Под звездой Хабар (Гончаров) - страница 15

— А вот скажи мне, пан полицейский, чем это твоему титулярному советнику животный коновал поможет?

— О господи! Кровь господину Кувшинникову пустить надо, а то апо­плексический удар его настигнет. Пармен Федотович — особа корпулентная, презентабельная, сама себя излечением мытарить не станет...

Мартын Адвардович был несколько огорошен таким ответом. Почесал за ухом, усмехнулся в пегую бороду, к которой прилип крашеный луковой шелу­хой обломок пасхальной яичной скорлупы, и сказал:

— Ладно, друг мой ситный, проходи во двор. Сейчас поищу тебе лекаря.

Щур-Пацученя набросил конский повод на чурбак, вкопанный у ворот,

подобрал медяк и, трясясь от страха за свою судьбу, пошел за Подрубой. Хоть и родился он в этих краях, но пришлось вместе с отцом четыре года прожить на Урале, кожей ощущая на себе клеймящее положение сына мздоимца и государственного преступника, обходить за три версты каждого будочника и целовать ручку полицейского надзирателя на Пасху, Рождество и день тезои­менитства Императора. Довелось видеть, как на литейных заводах батогами до смерти запарывали казенных крестьян и как государство довело до могилы батюшку.

Ничего-то противозаконного не сделал бывший надворный советник Иосиф Щур-Пацученя. Всего только подкатился к губернатору Степану Бог­дановичу Тютчеву и неведомыми путями умолил его доброе сердце, стоя на коленях, чтобы назначили горемыку председателем губернской комиссии о питейных откупах, председателем комиссии о недоимках по питейным отку­пам и председателем комиссии по взысканию пени на недоимки с питейных откупов.

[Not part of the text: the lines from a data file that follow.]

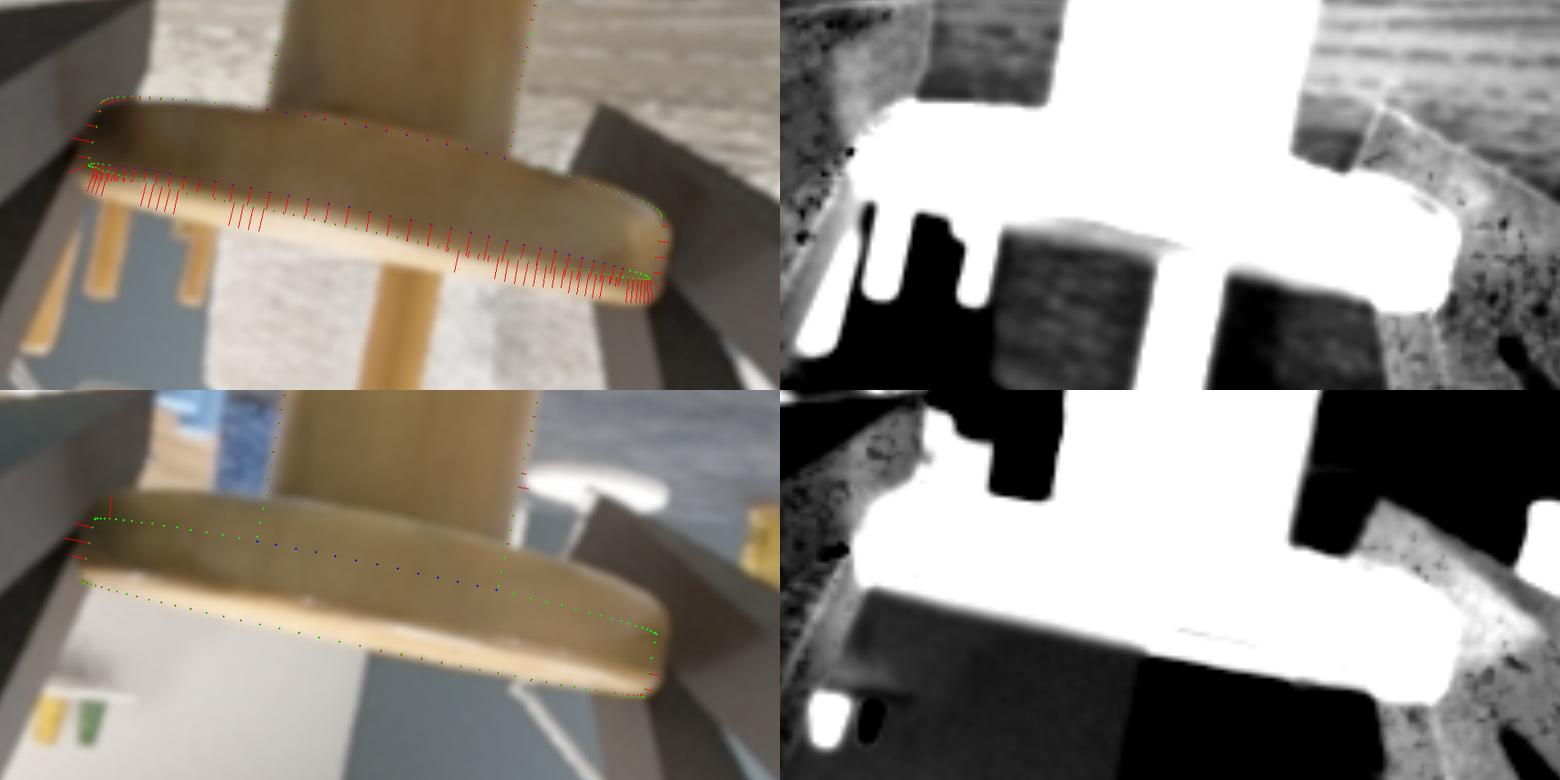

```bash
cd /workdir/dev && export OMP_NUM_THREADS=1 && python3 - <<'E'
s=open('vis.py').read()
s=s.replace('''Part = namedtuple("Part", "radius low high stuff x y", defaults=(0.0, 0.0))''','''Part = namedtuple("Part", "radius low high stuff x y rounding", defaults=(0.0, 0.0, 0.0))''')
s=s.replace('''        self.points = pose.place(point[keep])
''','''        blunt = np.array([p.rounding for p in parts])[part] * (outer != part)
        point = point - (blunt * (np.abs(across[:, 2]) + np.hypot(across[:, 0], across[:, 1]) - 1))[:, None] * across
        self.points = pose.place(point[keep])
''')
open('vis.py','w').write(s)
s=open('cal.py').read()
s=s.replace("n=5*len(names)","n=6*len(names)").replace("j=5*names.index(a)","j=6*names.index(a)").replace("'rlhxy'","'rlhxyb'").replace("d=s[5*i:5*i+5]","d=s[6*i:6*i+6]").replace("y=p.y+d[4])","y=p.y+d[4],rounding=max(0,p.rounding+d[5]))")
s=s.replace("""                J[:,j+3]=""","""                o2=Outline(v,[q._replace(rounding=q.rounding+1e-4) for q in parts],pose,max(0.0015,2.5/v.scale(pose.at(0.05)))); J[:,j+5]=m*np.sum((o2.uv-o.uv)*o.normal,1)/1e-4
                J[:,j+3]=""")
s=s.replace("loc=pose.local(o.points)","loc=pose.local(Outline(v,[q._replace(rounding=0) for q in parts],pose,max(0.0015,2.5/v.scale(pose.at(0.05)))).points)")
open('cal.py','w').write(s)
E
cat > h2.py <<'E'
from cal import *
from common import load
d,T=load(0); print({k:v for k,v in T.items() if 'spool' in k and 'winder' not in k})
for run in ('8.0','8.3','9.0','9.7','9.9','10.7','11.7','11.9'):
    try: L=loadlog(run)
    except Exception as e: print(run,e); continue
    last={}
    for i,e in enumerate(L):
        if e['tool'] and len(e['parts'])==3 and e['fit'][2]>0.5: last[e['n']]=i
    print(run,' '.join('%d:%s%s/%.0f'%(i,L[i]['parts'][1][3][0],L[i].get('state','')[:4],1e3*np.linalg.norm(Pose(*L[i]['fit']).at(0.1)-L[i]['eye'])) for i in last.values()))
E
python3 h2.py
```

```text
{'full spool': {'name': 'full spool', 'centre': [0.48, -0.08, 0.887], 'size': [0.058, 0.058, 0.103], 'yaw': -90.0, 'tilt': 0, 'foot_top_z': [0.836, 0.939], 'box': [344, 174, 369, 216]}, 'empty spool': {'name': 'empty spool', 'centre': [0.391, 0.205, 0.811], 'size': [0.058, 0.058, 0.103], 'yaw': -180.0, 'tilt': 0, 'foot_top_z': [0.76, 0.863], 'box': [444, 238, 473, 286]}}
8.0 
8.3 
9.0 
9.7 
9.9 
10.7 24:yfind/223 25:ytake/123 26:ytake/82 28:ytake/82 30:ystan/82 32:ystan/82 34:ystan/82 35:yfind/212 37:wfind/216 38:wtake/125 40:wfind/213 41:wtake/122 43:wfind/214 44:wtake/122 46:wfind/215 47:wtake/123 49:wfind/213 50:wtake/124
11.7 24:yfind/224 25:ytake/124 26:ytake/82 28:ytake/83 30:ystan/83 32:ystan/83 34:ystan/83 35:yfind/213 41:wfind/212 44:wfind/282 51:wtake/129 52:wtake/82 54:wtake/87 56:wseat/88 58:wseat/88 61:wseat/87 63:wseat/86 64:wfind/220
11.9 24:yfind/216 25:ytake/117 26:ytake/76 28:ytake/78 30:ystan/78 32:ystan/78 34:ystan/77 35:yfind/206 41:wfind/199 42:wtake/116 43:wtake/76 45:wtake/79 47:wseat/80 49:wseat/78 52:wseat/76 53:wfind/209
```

Донесли-таки сволочи! В один и тот же день пришли из Петербурга два взаимоисключающих предписания. Одно предписывало ссыльного Иосифа Щур-Пацученю как неисправимого государственного преступника вторично бить шомполами и сослать на Камчатку в Петропавловскую Гавань, а второе извещало, что по случаю блаженной смерти императора Павла и воцарения сына его Александра Павловича ссыльному дворянину Иосифу Щур-Пацучене даровано высочайшее прощение и ему возвращены все права состояния.

Распластала полицейская управа батюшку и с благостью влепила ему пятьдесят шомполов, а потом объявила, что отныне он свободен и может ехать куда угодно. Возрадовалась душа пана Иосифа и от торжества правосудия воспарила в горние выси.

Пан Станислав был отправлен в сиротский приют, где и провел ближай­шие шесть лет, а когда вошел в зрелость и вернулся на Литву, то вскоре гря­нула война с Наполеоном, и он сидел сиднем, не зная, к кому пристать. Пока размышлял, Наполеона выгнали, и Станислав каким-то неведомым мытьем да катаньем устроился в Слониме под крыло городничего.